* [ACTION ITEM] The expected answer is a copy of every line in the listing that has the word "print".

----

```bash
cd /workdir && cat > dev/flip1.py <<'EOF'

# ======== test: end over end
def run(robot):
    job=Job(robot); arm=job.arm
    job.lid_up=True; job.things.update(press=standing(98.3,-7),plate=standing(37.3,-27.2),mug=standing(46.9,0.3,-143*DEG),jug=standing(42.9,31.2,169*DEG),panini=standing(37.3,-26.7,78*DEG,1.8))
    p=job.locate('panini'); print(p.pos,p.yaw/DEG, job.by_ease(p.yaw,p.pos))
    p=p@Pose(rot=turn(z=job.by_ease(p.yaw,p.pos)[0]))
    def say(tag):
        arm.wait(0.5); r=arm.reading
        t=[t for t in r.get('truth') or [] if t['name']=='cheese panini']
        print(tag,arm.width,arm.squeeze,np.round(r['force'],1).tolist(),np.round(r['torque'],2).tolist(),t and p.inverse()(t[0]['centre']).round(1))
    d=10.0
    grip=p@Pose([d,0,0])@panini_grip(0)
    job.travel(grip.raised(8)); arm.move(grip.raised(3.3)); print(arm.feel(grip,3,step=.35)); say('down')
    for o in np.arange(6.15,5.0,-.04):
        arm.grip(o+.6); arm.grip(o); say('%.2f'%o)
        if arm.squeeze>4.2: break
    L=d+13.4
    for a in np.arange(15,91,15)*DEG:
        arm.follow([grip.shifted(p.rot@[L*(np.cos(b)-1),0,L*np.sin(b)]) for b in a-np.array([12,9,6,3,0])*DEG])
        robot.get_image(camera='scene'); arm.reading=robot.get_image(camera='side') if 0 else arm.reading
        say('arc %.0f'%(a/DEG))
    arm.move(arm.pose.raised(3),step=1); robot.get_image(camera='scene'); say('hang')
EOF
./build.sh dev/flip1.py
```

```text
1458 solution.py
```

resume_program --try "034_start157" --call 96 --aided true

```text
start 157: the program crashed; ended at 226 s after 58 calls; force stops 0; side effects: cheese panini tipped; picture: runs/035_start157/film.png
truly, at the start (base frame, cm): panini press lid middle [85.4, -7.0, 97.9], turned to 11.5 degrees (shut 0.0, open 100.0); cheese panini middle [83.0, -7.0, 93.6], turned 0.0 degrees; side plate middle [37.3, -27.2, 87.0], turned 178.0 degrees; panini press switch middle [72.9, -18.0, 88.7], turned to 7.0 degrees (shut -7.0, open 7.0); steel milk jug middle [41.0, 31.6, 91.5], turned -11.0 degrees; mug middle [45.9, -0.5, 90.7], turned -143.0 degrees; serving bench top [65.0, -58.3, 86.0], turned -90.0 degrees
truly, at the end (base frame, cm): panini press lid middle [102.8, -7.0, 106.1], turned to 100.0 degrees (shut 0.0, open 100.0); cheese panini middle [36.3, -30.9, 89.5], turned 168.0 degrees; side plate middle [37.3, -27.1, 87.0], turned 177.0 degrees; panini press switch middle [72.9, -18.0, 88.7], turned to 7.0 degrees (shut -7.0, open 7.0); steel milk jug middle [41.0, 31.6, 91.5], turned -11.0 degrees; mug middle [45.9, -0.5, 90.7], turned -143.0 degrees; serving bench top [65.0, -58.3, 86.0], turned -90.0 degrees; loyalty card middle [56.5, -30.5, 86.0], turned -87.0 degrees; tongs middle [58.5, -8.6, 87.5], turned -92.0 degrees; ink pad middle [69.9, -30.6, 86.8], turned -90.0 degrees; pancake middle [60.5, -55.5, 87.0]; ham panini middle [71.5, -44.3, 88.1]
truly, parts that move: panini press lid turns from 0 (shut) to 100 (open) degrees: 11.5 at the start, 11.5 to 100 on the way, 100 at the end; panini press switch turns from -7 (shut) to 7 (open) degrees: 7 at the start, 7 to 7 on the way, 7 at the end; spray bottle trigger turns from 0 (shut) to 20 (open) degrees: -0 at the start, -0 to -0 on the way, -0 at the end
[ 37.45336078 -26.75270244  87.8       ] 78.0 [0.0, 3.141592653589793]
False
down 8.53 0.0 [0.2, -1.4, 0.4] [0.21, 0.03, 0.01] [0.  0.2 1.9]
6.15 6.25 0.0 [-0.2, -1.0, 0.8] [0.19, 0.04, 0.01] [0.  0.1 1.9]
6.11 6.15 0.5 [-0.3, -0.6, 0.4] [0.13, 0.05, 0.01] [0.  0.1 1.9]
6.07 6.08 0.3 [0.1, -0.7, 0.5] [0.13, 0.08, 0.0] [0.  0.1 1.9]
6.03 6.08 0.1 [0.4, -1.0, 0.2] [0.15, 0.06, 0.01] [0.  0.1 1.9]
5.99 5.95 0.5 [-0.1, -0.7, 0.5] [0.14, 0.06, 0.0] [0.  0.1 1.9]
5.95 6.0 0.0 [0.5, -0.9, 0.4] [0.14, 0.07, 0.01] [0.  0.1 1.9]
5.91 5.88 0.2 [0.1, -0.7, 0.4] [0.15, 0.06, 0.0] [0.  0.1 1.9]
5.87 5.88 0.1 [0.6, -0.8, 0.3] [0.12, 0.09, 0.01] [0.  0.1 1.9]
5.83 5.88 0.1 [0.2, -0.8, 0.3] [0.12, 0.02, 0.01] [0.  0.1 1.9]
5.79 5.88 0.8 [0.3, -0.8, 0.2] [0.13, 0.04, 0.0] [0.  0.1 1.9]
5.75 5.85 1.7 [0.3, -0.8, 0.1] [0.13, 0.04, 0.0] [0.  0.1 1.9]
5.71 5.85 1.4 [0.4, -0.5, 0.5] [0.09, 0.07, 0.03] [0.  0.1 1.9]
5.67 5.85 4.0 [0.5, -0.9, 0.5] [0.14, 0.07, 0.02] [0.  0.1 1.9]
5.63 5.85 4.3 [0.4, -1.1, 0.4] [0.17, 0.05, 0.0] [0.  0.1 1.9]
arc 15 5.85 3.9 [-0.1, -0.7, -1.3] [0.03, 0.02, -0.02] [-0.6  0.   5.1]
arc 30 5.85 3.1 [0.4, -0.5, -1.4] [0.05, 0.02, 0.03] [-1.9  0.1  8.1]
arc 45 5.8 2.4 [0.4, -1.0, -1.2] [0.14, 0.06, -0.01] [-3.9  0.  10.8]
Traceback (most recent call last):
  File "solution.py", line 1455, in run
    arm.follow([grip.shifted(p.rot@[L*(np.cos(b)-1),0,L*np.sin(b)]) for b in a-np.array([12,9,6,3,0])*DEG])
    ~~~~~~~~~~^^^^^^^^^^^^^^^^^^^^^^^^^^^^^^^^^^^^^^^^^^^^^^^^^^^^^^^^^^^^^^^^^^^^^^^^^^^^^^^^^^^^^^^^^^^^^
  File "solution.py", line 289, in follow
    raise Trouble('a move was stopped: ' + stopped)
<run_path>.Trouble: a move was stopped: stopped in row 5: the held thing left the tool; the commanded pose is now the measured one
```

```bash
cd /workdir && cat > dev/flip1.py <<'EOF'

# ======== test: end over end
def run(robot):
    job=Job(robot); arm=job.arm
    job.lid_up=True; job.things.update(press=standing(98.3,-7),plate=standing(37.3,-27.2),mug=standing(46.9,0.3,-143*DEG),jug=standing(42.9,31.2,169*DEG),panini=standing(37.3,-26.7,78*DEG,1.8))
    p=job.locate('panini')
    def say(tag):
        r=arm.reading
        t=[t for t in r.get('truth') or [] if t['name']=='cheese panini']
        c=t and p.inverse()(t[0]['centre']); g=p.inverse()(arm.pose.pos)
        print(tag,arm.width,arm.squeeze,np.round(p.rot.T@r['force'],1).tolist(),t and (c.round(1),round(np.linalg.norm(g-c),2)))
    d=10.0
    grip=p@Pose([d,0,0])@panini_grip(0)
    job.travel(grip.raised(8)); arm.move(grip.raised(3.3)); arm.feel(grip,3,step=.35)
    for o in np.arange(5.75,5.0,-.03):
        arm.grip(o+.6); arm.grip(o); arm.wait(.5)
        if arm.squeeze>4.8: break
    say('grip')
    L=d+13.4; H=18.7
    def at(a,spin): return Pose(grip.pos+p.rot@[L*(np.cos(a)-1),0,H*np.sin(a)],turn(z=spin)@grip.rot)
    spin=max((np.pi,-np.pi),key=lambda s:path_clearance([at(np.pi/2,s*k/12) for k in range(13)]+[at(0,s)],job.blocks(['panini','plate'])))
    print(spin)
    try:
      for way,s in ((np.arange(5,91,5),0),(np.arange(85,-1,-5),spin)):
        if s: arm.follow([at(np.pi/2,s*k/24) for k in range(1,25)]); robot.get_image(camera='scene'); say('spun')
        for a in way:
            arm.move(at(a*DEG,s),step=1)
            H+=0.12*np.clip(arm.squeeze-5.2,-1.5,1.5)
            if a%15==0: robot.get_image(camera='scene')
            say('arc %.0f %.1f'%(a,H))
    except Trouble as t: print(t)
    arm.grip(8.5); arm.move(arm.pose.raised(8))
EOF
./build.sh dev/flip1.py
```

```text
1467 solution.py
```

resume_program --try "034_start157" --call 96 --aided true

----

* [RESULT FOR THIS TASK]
    p=job.locate('panini'); print(p.pos,p.yaw/DEG, job.by_ease(p.yaw,p.pos))
        print(tag,arm.width,arm.squeeze,np.round(r['force'],1).tolist(),np.round(r['torque'],2).tolist(),t and p.inverse()(t[0]['centre']).round(1))
    job.travel(grip.raised(8)); arm.move(grip.raised(3.3)); print(arm.feel(grip,3,step=.35)); say('down')
        print(tag,arm.width,arm.squeeze,np.round(p.rot.T@r['force'],1).tolist(),t and (c.round(1),round(np.linalg.norm(g-c),2)))
    print(spin)
    except Trouble as t: print(t)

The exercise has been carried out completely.